Тамара задумалась. Даже сонливость куда-то отступила.
Нет, она не думала. Просто боялась, навязчиво и безотчетно — что папа не найдет способ повысить рейтинг. Что у него не хватит сил — Тамара помнила, как пришло сообщение о смерти мамы. Она тогда как раз гостила у отца. Он скомандовал Дафне выключить свет во всем доме и несколько минут сидел на диване в гостиной, уставившись в погасший экран. Тогда Тамаре показалось, что так и должно быть — что-то было такое в его лице и этой тихой домашней темноте, что других доказательств скорби и не требовалось. Но сейчас она вспоминала об этом и думала, что лицо у него стало совсем пустое. И что он, пожалуй, так до сих пор и сидел бы на том диване, если бы не… если бы не что?
И Тамара помнила, как папа каждый раз терялся, когда она не находила сил с ним заговорить. А она не могла себя заставить. Если бы заговорила раньше — потеряла бы над собой контроль. Показала бы, как ей плохо, а ведь папа ничего, совсем ничего не мог сделать, чтобы ее вытащить. Ей хотелось верить Марш, но она представляла, как папа останется один в темной квартире со своим бессилием.

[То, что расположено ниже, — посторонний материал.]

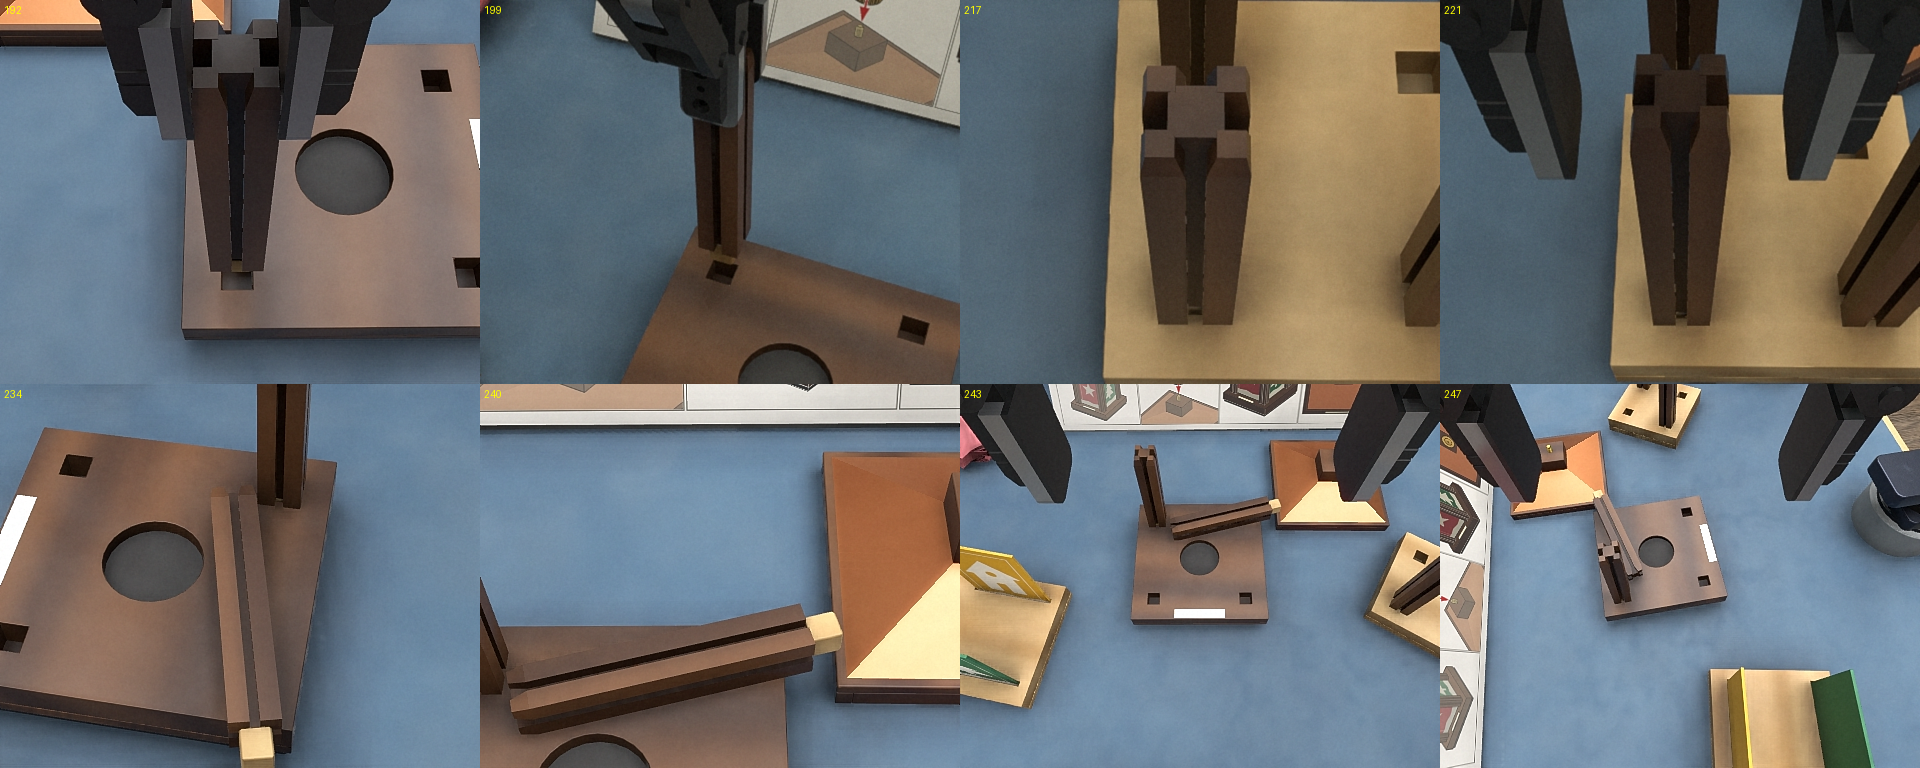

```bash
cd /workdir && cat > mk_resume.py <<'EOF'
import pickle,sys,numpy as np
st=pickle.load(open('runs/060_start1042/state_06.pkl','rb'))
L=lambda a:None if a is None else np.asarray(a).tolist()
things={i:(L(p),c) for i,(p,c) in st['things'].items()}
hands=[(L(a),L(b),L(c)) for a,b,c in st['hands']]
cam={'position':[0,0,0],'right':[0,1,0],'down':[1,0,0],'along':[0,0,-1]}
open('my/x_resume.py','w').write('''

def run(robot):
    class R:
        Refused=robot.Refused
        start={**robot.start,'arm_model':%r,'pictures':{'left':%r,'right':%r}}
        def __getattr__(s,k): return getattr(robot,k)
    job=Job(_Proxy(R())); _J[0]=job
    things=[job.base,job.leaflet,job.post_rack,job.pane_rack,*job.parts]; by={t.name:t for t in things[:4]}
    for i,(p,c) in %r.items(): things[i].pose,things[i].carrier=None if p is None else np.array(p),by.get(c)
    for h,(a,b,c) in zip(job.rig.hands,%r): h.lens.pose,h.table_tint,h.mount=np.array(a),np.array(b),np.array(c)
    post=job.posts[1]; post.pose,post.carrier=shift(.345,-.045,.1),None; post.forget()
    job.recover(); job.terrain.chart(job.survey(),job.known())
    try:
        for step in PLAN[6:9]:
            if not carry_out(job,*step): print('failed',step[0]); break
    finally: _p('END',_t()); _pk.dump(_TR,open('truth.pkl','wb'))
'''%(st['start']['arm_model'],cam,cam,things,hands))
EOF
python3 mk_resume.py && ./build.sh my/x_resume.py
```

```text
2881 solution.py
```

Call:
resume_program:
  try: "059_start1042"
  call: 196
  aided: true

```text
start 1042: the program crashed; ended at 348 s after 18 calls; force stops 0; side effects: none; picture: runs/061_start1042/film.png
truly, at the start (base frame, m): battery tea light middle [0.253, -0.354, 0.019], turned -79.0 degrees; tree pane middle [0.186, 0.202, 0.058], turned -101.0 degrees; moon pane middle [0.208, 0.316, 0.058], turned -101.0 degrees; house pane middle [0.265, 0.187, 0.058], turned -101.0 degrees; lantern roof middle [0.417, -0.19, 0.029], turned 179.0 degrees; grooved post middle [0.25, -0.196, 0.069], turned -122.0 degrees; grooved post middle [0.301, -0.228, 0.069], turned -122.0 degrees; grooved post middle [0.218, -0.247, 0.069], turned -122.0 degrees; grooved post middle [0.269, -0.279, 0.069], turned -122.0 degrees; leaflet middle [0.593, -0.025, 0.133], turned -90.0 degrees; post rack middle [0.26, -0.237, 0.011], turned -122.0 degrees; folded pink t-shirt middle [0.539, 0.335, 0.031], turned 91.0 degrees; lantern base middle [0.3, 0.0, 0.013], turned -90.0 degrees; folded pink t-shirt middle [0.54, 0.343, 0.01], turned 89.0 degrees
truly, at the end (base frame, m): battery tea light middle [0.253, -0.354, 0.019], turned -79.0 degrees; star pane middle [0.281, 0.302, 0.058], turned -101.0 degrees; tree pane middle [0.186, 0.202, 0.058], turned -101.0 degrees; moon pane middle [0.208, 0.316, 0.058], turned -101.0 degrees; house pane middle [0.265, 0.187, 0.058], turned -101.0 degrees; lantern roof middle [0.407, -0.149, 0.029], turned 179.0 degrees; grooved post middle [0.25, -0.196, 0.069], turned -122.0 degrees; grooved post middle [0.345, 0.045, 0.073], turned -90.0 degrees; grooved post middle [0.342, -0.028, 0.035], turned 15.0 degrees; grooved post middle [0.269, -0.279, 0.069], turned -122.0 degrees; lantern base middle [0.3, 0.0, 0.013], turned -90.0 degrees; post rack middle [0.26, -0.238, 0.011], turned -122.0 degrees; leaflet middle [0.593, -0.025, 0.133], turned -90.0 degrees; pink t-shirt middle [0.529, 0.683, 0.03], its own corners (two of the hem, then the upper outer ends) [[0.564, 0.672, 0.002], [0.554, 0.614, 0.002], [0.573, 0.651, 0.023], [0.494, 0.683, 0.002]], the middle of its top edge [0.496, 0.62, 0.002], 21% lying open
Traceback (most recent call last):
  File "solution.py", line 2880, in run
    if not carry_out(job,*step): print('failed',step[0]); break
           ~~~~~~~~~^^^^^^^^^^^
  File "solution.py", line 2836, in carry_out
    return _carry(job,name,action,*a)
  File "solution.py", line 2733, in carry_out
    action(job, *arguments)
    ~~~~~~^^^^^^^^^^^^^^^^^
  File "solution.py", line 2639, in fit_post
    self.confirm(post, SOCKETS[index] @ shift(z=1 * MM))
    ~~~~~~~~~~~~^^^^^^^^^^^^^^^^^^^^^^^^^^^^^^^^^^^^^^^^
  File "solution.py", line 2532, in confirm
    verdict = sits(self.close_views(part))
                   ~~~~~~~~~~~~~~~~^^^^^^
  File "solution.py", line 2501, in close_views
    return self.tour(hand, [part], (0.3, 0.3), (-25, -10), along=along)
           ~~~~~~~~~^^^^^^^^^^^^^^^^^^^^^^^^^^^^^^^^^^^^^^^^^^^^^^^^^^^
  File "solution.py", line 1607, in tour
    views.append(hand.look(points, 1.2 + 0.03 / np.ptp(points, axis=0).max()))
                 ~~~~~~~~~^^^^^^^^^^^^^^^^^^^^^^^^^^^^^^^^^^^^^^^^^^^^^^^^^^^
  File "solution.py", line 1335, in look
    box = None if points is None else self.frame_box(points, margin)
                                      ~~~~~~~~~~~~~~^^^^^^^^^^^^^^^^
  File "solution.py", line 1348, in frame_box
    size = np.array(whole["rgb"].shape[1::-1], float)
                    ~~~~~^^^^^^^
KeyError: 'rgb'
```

А здорово он ей улыбнулся, когда она заговорила. Наверное, у них правда все сложится хорошо.
Юханна что-то пробормотала и перевернулась на спину. Свесила с кровати безвольную белую руку, коснувшись кончиками пальцев темного пола.
И почему-то стало тревожно, тоскливо и муторно. Не из-за руки, конечно.
… У папы такое лицо было, тогда, в темноте. Тамара даже успела испугаться — сначала на нем отразилась ее собственная растерянность, а потом что-то совсем другое. Тамара никогда не видела у папы такого лица. Но он смотрел в погасший экран, и она совсем не чувствовала угрозы. Вообще ничего не чувствовала, потому что пыталась понять, что мама умерла.